La notizia dell'isolamento nel suolo delle isole Svalbard, all'interno del Circolo Polare Artico, di geni per la resistenza multipla ad antibiotici ha ulteriormente evidenziato come quello della diminuita sensibilità dei batteri patogeni agli antibiotici oggi utilizzati stia diventando un problema sempre più urgente e drammatico.
Nello studio pubblicato sulla rivista Environmental International, i ricercatori hanno condotto un'analisi metagenomica (cioè isolando e sequenziando direttamente il DNA, non i batteri stessi) da campioni di suolo prelevati nella regione del Kongsfjorden delle isole Svalbard. La località era stata selezionata per la bassa densità di popolazione e l'assenza di turismo di massa e di impianti industriali o coltivazioni agricole.

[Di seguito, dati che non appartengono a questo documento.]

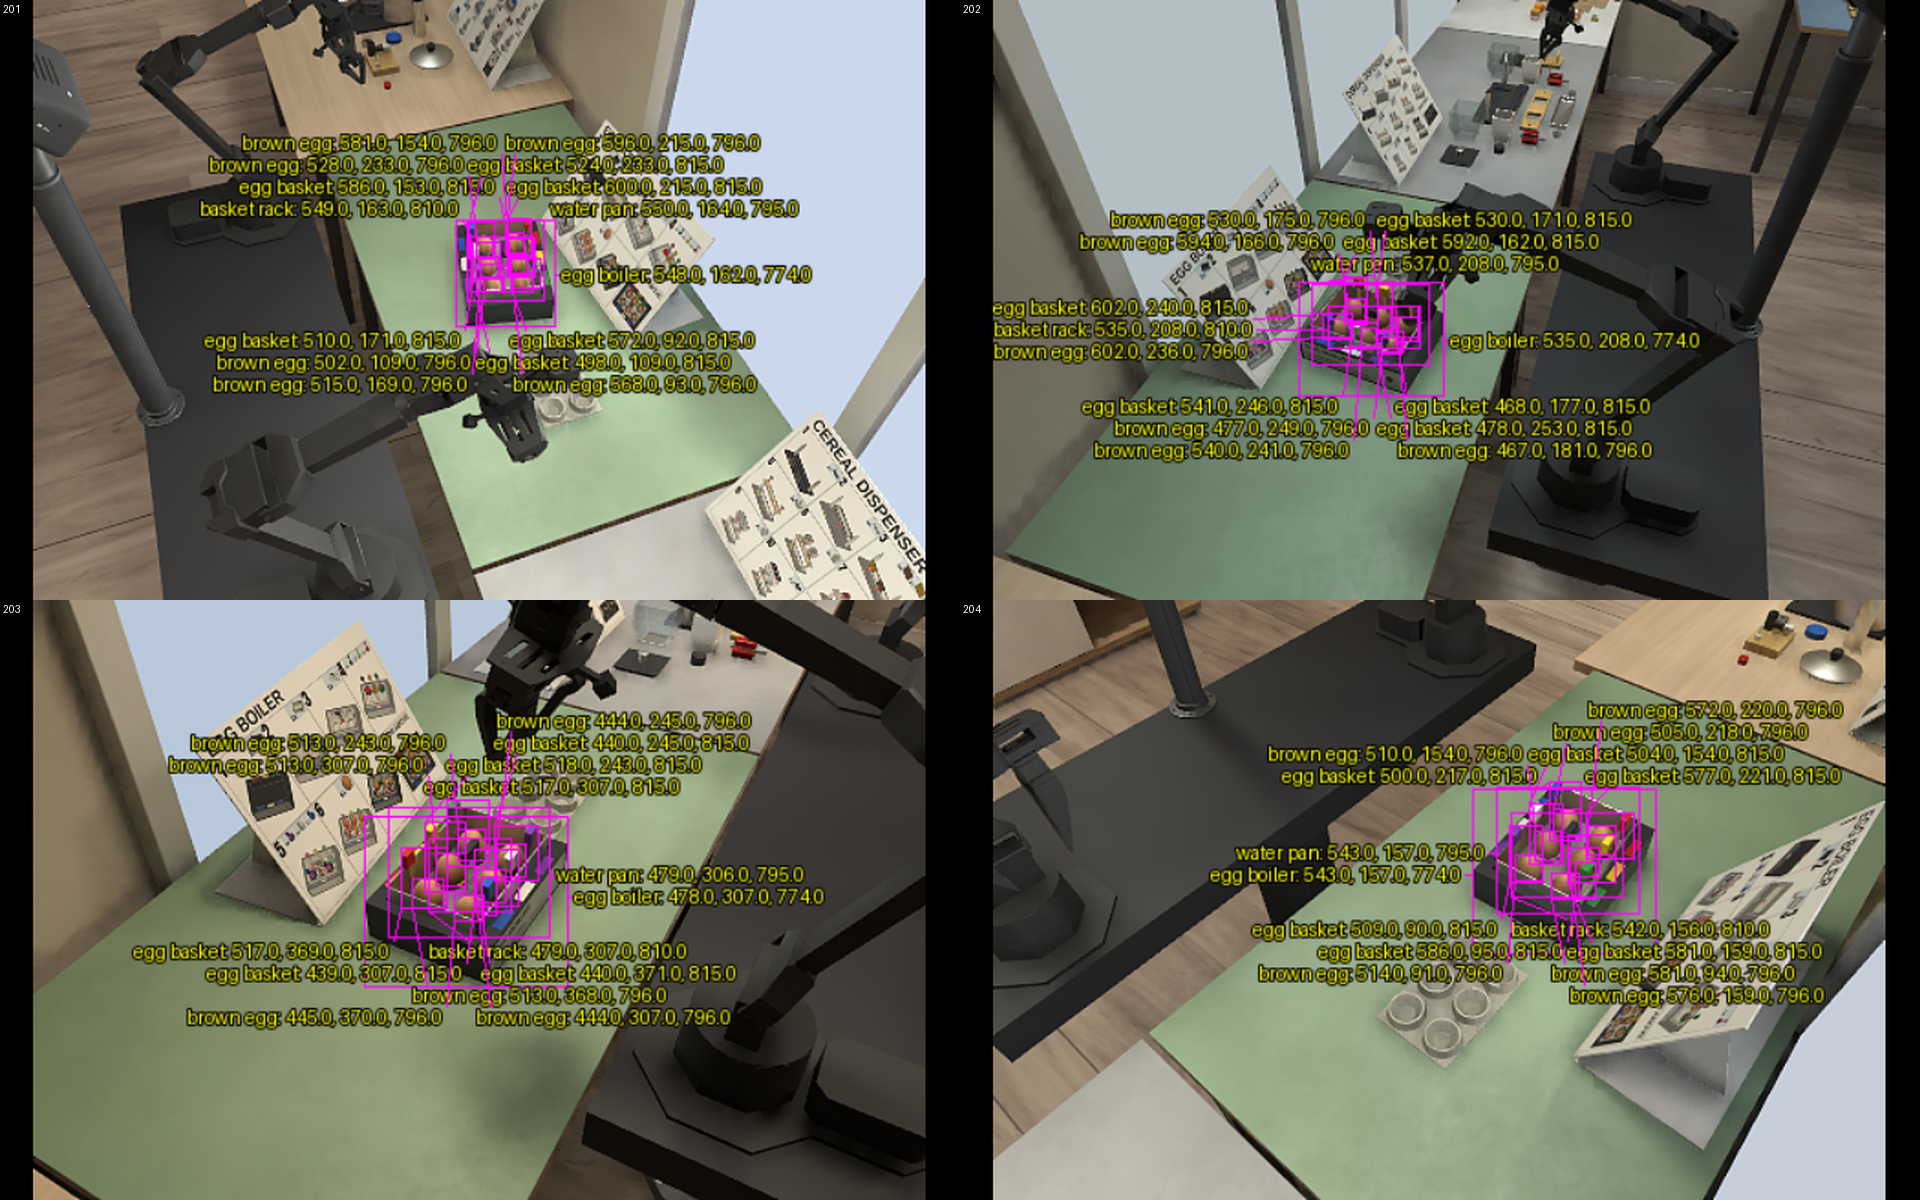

L'analisi ha identificato 131 geni responsabili di resistenza a nove diverse classi di antibiotici. La maggior parte, però, erano costituiti da particolari sistemi di "pompe" presenti in molti batteri del suolo per eliminare dalla cellula composti tossici e quindi non specifici per antibiotici (anche se in grado di dare resistenza). Insomma, un dato tutto sommato atteso. In totale, circa il 30% dei geni di resistenza isolati poteva essere ascritto a ceppi di batteri del suolo autoctoni.
Quello che ha sorpreso, invece, i ricercatori, è stato l'isolamento di numerosi geni di provenienza "esterna", cioè introdotti nell'area da altre zone. Molti di questi geni conferivano resistenza ad antibiotici di importanza critica per la clinica, come amminoglicosidi, macrolidi e cefalosporine. Ma certamente la sorpresa maggiore è stata l'identificazione del gene bla NDM-1 in grado di conferire resistenza ai carbapenemi, antibiotici ad ampio spettro che spesso costituiscono se non l'unica, certo una delle poche opzioni per il trattamento di infezioni batteriche gravi come quelle da Klebsiella, Acinetobacter e Pseudomonas, spesso resistenti ad altri antibiotici.
Il gene bla NDM-1 era stato isolato in India a partire dal 2007-2008, anche in acque superficiali contaminate probabilmente da liquami. Il fatto di averlo ritrovato in un'area così remota e distante da quella di primo isolamento e soprattutto in campioni che erano stati raccolti nel 2013, quindi pochi anni dopo la sua identificazione in India, pone l'accento sulla diffusione globale delle resistenze agli antibiotici. I batteri che hanno portato questo gene nell'Artico si pensa siano arrivati con gli uccelli migratori e dispersi con le loro deiezioni, ma non si esclude una possibile contaminazione di origine umana.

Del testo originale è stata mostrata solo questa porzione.